A gestão Peluso foi marcada por grandes e importantes julgamentos do STF, como o que autorizou a Marcha da Maconha, garantindo a liberdade de expressão e manifestação, o que reconheceu a união homoafetiva e o que afirmou a imprescindibilidade da Defensoria Pública, todos por unanimidade, além da autorização da interrupção da gravidez nos casos de feto anencéfalo, este com expressiva maioria. No campo político, todavia, foi marcada pela exagerada e desnecessária conflituosidade que levou o presidente a perder suas principais batalhas, de excessivo apego ao corporativismo. A metralhadora giratória ao final da gestão, como se vê, só consolida essa matriz geradora de conflitos. É bem possível que a curta gestão Ayres Brito seja marcada por momentos de maior pacificação –mas aguarda-se que não seja pautada pela pressão da mídia. (Marcelo Semer, ex-presidente da Associação Juízes para a Democracia)

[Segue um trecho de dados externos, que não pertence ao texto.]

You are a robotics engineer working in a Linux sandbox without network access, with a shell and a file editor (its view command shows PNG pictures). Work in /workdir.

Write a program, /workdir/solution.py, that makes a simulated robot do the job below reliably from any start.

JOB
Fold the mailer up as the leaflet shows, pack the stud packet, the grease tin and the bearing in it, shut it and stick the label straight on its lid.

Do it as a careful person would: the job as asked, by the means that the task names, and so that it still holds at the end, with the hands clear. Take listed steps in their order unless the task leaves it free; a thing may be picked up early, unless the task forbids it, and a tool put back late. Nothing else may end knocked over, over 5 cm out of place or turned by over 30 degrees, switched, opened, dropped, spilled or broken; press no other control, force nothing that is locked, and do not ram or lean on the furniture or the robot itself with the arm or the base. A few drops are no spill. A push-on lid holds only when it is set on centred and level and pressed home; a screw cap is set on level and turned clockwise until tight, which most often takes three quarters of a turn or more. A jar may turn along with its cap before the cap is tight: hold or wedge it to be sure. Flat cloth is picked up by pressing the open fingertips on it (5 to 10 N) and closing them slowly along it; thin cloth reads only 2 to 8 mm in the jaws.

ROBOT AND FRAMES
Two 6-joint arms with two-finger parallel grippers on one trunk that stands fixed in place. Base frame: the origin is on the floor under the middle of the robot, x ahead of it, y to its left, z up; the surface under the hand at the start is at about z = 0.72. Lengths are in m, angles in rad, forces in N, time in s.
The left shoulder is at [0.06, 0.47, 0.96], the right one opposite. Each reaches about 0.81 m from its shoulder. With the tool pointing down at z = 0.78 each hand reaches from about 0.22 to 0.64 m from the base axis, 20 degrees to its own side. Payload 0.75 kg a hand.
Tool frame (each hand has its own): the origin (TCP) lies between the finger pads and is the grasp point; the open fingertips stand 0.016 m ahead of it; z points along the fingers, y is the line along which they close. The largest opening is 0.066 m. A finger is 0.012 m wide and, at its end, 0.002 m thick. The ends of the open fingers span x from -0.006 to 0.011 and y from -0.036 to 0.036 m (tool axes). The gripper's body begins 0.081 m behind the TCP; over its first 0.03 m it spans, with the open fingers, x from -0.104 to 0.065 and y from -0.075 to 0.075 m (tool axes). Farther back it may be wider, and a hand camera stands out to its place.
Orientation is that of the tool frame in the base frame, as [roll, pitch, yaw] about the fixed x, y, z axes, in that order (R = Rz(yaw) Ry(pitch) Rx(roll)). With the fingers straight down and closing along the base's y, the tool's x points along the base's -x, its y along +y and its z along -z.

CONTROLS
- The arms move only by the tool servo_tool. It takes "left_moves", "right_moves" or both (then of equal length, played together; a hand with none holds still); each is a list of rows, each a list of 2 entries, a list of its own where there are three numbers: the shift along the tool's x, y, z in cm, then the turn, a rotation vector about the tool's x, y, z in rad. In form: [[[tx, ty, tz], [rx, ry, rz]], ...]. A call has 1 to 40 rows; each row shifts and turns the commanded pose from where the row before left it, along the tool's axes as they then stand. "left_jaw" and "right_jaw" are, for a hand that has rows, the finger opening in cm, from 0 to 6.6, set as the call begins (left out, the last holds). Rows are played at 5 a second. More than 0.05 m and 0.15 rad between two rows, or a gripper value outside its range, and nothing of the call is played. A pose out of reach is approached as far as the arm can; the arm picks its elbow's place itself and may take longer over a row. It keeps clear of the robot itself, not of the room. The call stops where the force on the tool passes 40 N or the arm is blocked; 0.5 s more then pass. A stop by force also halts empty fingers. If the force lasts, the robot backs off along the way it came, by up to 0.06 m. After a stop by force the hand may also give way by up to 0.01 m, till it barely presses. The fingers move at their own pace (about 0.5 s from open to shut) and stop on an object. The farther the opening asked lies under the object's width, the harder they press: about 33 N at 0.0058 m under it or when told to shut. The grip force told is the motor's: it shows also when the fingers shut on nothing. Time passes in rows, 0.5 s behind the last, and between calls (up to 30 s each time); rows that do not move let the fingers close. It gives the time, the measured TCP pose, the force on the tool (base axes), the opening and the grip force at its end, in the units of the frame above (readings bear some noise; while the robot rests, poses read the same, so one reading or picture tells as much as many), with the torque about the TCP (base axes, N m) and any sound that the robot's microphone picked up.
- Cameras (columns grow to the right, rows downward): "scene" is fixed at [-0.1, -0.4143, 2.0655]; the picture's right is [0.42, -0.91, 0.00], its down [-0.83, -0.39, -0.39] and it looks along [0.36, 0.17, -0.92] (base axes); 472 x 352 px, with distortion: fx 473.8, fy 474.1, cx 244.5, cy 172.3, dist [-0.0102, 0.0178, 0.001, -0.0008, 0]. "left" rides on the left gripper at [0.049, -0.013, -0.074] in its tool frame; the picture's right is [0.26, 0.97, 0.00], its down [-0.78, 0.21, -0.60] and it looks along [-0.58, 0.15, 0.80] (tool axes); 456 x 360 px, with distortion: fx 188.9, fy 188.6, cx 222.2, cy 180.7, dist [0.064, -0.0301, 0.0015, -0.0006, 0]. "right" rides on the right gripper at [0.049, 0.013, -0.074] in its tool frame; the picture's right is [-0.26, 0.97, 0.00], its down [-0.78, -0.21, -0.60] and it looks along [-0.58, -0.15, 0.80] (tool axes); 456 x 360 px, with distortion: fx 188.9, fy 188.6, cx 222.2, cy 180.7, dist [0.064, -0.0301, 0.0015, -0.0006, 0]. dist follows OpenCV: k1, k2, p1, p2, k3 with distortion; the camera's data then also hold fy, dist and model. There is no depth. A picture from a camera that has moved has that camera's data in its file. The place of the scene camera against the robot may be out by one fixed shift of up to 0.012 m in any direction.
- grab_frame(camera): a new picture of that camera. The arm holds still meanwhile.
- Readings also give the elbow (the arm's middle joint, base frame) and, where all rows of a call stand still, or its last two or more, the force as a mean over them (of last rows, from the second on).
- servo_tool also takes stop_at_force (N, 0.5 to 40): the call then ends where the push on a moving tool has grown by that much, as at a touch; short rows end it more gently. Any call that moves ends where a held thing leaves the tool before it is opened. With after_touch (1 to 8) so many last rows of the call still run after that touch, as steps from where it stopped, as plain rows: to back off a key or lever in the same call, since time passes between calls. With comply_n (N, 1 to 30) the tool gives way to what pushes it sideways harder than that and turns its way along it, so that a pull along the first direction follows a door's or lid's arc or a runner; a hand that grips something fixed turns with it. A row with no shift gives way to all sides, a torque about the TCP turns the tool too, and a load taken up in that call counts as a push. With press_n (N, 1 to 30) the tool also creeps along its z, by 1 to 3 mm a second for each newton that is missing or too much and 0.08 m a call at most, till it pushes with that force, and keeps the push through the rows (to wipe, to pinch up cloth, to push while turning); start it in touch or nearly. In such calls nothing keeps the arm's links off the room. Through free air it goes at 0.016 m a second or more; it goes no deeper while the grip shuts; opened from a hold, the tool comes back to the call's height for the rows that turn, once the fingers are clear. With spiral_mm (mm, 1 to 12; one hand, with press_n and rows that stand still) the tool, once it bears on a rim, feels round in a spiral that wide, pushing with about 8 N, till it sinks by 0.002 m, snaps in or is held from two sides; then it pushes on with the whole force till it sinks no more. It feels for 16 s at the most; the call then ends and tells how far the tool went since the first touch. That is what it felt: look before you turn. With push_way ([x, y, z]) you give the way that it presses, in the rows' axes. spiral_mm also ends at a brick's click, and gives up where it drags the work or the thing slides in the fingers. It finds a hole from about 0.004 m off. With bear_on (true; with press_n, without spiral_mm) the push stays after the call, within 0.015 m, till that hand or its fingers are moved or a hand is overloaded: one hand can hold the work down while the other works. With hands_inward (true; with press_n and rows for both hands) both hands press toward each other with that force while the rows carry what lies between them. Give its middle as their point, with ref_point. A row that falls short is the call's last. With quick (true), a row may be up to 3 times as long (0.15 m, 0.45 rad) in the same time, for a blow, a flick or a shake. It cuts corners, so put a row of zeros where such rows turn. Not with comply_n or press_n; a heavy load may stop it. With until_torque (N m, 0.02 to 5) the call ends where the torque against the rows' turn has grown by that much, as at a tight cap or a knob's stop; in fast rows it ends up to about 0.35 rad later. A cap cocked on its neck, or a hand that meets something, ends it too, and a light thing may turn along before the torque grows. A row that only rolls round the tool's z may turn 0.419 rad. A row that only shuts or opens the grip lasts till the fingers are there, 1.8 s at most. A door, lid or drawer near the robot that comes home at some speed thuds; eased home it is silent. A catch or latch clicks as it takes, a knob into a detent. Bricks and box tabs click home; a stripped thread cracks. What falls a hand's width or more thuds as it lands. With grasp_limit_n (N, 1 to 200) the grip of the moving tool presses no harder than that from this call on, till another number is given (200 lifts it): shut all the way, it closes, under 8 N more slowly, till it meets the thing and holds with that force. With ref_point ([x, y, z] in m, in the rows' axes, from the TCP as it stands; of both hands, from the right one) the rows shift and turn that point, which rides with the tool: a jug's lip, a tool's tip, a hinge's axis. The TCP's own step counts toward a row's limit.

O Ministro Cesar Peluso administrou o STF em período proceloso. Com uma nova postura da Suprema Corte de assumir funções legislativas, a meu ver, conduziu bem o sodalício. Neste período, o Pretório Excelso, até a era Lula, era apenas legislador negativo, respeitando as funções do Poder Legislativo (art. 103, § 2º da CF). A nova linha, que representou uma guinada na tradição do Tribunal, à evidência, haveria, como, de rigor, ocorreu, de provocar tais turbulências, às quais sua presidência não estaria imune. O resultado final, todavia, foi positivo. Foi um bom presidente. Quanto a Carlos Brito, excelente poeta e constitucionalista –neste ponto temos divergências– deverá centrar sua presidência em julgar o mensalão. Se conseguir, fará história. (Ives Gandra da Silva Martins, advogado, São Paulo)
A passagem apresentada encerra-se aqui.